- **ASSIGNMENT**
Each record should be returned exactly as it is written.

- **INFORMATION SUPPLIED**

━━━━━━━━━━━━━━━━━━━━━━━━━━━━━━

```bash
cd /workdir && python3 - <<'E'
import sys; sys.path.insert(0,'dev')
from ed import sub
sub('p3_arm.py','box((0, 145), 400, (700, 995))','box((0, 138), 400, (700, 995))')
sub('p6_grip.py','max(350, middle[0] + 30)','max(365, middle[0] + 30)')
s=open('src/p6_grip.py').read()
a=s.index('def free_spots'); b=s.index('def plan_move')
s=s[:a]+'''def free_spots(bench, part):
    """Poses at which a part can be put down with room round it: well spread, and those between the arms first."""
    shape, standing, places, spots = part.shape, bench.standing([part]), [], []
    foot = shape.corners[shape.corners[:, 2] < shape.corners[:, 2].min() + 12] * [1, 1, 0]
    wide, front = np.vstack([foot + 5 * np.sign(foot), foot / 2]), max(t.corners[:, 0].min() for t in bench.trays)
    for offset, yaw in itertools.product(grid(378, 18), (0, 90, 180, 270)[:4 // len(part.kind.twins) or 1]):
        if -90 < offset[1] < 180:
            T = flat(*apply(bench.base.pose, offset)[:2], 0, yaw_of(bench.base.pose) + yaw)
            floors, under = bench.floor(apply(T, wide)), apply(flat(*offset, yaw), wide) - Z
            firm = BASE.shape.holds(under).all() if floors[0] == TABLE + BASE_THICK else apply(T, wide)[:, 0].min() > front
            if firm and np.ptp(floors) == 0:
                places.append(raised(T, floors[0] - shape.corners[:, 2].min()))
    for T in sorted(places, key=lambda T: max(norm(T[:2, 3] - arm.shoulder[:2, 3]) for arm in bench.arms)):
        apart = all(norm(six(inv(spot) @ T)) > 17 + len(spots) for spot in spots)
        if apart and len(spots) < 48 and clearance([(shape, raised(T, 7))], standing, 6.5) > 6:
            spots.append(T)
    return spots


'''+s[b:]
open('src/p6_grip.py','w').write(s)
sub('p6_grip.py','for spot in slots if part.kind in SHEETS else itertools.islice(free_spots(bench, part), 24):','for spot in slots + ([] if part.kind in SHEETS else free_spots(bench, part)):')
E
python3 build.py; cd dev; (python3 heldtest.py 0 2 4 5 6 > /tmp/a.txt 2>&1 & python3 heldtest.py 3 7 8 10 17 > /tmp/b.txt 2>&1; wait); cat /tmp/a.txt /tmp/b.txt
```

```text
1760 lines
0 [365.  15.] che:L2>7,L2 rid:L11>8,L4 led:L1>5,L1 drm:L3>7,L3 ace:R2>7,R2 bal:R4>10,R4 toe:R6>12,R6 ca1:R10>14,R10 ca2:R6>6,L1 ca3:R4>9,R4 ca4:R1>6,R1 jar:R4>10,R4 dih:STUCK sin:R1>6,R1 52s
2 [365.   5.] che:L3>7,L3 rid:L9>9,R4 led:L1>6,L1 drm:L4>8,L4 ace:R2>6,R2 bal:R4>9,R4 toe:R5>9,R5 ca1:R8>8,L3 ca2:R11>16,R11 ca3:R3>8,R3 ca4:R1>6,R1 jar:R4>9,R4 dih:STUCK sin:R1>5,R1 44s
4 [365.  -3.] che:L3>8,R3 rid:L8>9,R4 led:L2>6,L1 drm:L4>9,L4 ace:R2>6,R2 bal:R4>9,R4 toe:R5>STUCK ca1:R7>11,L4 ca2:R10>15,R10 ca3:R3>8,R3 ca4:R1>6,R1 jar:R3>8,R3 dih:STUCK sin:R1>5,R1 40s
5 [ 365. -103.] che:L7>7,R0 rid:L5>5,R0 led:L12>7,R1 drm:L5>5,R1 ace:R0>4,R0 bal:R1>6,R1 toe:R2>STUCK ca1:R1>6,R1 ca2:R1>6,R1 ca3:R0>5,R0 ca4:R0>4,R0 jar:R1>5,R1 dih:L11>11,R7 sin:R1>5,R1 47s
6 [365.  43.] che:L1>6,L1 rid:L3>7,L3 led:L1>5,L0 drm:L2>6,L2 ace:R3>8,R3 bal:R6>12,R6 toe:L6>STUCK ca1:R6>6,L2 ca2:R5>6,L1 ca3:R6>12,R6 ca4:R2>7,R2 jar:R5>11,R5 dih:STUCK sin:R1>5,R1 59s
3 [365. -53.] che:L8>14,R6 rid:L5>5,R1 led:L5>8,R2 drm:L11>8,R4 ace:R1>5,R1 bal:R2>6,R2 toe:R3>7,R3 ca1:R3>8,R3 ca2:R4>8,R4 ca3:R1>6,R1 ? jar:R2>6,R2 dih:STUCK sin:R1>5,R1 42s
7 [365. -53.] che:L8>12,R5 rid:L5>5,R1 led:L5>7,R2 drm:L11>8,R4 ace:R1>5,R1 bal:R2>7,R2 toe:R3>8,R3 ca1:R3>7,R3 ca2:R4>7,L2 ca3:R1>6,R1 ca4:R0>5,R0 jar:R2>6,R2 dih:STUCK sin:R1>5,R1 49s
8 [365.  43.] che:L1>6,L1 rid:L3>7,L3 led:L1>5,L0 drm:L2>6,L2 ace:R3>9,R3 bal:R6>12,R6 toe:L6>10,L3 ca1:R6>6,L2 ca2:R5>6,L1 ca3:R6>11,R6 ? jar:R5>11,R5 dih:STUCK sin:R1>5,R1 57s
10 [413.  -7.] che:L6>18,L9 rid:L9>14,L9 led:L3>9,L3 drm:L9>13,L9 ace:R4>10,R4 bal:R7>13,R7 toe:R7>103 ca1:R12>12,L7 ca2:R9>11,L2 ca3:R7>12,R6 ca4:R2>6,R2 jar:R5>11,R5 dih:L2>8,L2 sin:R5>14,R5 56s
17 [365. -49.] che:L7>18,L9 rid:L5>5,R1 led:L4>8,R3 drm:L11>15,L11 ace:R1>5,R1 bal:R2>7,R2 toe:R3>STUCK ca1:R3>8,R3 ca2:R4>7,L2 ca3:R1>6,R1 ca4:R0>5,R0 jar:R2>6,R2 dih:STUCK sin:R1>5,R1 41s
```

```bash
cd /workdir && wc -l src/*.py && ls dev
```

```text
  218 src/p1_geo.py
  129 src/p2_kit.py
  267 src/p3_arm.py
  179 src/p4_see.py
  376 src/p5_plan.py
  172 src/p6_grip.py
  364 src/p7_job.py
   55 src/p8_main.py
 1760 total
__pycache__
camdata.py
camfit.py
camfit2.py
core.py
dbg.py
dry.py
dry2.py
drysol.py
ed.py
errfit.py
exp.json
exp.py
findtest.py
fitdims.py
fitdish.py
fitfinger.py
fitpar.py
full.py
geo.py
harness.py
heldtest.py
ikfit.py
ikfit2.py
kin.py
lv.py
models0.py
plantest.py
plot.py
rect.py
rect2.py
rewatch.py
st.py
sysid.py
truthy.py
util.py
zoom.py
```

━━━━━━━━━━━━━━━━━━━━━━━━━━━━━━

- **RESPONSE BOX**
```bash
cd /workdir && python3 - <<'E'
import sys; sys.path.insert(0,'dev')
from ed import sub
sub('p3_arm.py','box((0, 145), 400, (700, 995))','box((0, 138), 400, (700, 995))')
sub('p6_grip.py','max(350, middle[0] + 30)','max(365, middle[0] + 30)')
s=open('src/p6_grip.py').read()
a=s.index('def free_spots'); b=s.index('def plan_move')
s=s[:a]+'''def free_spots(bench, part):
    """Poses at which a part can be put down with room round it: well spread, and those between the arms first."""
    shape, standing, places, spots = part.shape, bench.standing([part]), [], []
    foot = shape.corners[shape.corners[:, 2] < shape.corners[:, 2].min() + 12] * [1, 1, 0]
    wide, front = np.vstack([foot + 5 * np.sign(foot), foot / 2]), max(t.corners[:, 0].min() for t in bench.trays)
    for offset, yaw in itertools.product(grid(378, 18), (0, 90, 180, 270)[:4 // len(part.kind.twins) or 1]):
        if -90 < offset[1] < 180:
            T = flat(*apply(bench.base.pose, offset)[:2], 0, yaw_of(bench.base.pose) + yaw)
            floors, under = bench.floor(apply(T, wide)), apply(flat(*offset, yaw), wide) - Z
            firm = BASE.shape.holds(under).all() if floors[0] == TABLE + BASE_THICK else apply(T, wide)[:, 0].min() > front
            if firm and np.ptp(floors) == 0:
                places.append(raised(T, floors[0] - shape.corners[:, 2].min()))
    for T in sorted(places, key=lambda T: max(norm(T[:2, 3] - arm.shoulder[:2, 3]) for arm in bench.arms)):
        apart = all(norm(six(inv(spot) @ T)) > 17 + len(spots) for spot in spots)
        if apart and len(spots) < 48 and clearance([(shape, raised(T, 7))], standing, 6.5) > 6:
            spots.append(T)
    return spots


'''+s[b:]
open('src/p6_grip.py','w').write(s)
sub('p6_grip.py','for spot in slots if part.kind in SHEETS else itertools.islice(free_spots(bench, part), 24):','for spot in slots + ([] if part.kind in SHEETS else free_spots(bench, part)):')
E
python3 build.py; cd dev; (python3 heldtest.py 0 2 4 5 6 > /tmp/a.txt 2>&1 & python3 heldtest.py 3 7 8 10 17 > /tmp/b.txt 2>&1; wait); cat /tmp/a.txt /tmp/b.txt
```

```text
1760 lines
0 [365.  15.] che:L2>7,L2 rid:L11>8,L4 led:L1>5,L1 drm:L3>7,L3 ace:R2>7,R2 bal:R4>10,R4 toe:R6>12,R6 ca1:R10>14,R10 ca2:R6>6,L1 ca3:R4>9,R4 ca4:R1>6,R1 jar:R4>10,R4 dih:STUCK sin:R1>6,R1 52s
2 [365.   5.] che:L3>7,L3 rid:L9>9,R4 led:L1>6,L1 drm:L4>8,L4 ace:R2>6,R2 bal:R4>9,R4 toe:R5>9,R5 ca1:R8>8,L3 ca2:R11>16,R11 ca3:R3>8,R3 ca4:R1>6,R1 jar:R4>9,R4 dih:STUCK sin:R1>5,R1 44s
4 [365.  -3.] che:L3>8,R3 rid:L8>9,R4 led:L2>6,L1 drm:L4>9,L4 ace:R2>6,R2 bal:R4>9,R4 toe:R5>STUCK ca1:R7>11,L4 ca2:R10>15,R10 ca3:R3>8,R3 ca4:R1>6,R1 jar:R3>8,R3 dih:STUCK sin:R1>5,R1 40s
5 [ 365. -103.] che:L7>7,R0 rid:L5>5,R0 led:L12>7,R1 drm:L5>5,R1 ace:R0>4,R0 bal:R1>6,R1 toe:R2>STUCK ca1:R1>6,R1 ca2:R1>6,R1 ca3:R0>5,R0 ca4:R0>4,R0 jar:R1>5,R1 dih:L11>11,R7 sin:R1>5,R1 47s
6 [365.  43.] che:L1>6,L1 rid:L3>7,L3 led:L1>5,L0 drm:L2>6,L2 ace:R3>8,R3 bal:R6>12,R6 toe:L6>STUCK ca1:R6>6,L2 ca2:R5>6,L1 ca3:R6>12,R6 ca4:R2>7,R2 jar:R5>11,R5 dih:STUCK sin:R1>5,R1 59s
3 [365. -53.] che:L8>14,R6 rid:L5>5,R1 led:L5>8,R2 drm:L11>8,R4 ace:R1>5,R1 bal:R2>6,R2 toe:R3>7,R3 ca1:R3>8,R3 ca2:R4>8,R4 ca3:R1>6,R1 ? jar:R2>6,R2 dih:STUCK sin:R1>5,R1 42s
7 [365. -53.] che:L8>12,R5 rid:L5>5,R1 led:L5>7,R2 drm:L11>8,R4 ace:R1>5,R1 bal:R2>7,R2 toe:R3>8,R3 ca1:R3>7,R3 ca2:R4>7,L2 ca3:R1>6,R1 ca4:R0>5,R0 jar:R2>6,R2 dih:STUCK sin:R1>5,R1 49s
8 [365.  43.] che:L1>6,L1 rid:L3>7,L3 led:L1>5,L0 drm:L2>6,L2 ace:R3>9,R3 bal:R6>12,R6 toe:L6>10,L3 ca1:R6>6,L2 ca2:R5>6,L1 ca3:R6>11,R6 ? jar:R5>11,R5 dih:STUCK sin:R1>5,R1 57s
10 [413.  -7.] che:L6>18,L9 rid:L9>14,L9 led:L3>9,L3 drm:L9>13,L9 ace:R4>10,R4 bal:R7>13,R7 toe:R7>103 ca1:R12>12,L7 ca2:R9>11,L2 ca3:R7>12,R6 ca4:R2>6,R2 jar:R5>11,R5 dih:L2>8,L2 sin:R5>14,R5 56s
17 [365. -49.] che:L7>18,L9 rid:L5>5,R1 led:L4>8,R3 drm:L11>15,L11 ace:R1>5,R1 bal:R2>7,R2 toe:R3>STUCK ca1:R3>8,R3 ca2:R4>7,L2 ca3:R1>6,R1 ca4:R0>5,R0 jar:R2>6,R2 dih:STUCK sin:R1>5,R1 41s
```

```bash
cd /workdir && wc -l src/*.py && ls dev
```

```text
  218 src/p1_geo.py
  129 src/p2_kit.py
  267 src/p3_arm.py
  179 src/p4_see.py
  376 src/p5_plan.py
  172 src/p6_grip.py
  364 src/p7_job.py
   55 src/p8_main.py
 1760 total
__pycache__
camdata.py
camfit.py
camfit2.py
core.py
dbg.py
dry.py
dry2.py
drysol.py
ed.py
errfit.py
exp.json
exp.py
findtest.py
fitdims.py
fitdish.py
fitfinger.py
fitpar.py
full.py
geo.py
harness.py
heldtest.py
ikfit.py
ikfit2.py
kin.py
lv.py
models0.py
plantest.py
plot.py
rect.py
rect2.py
rewatch.py
st.py
sysid.py
truthy.py
util.py
zoom.py
```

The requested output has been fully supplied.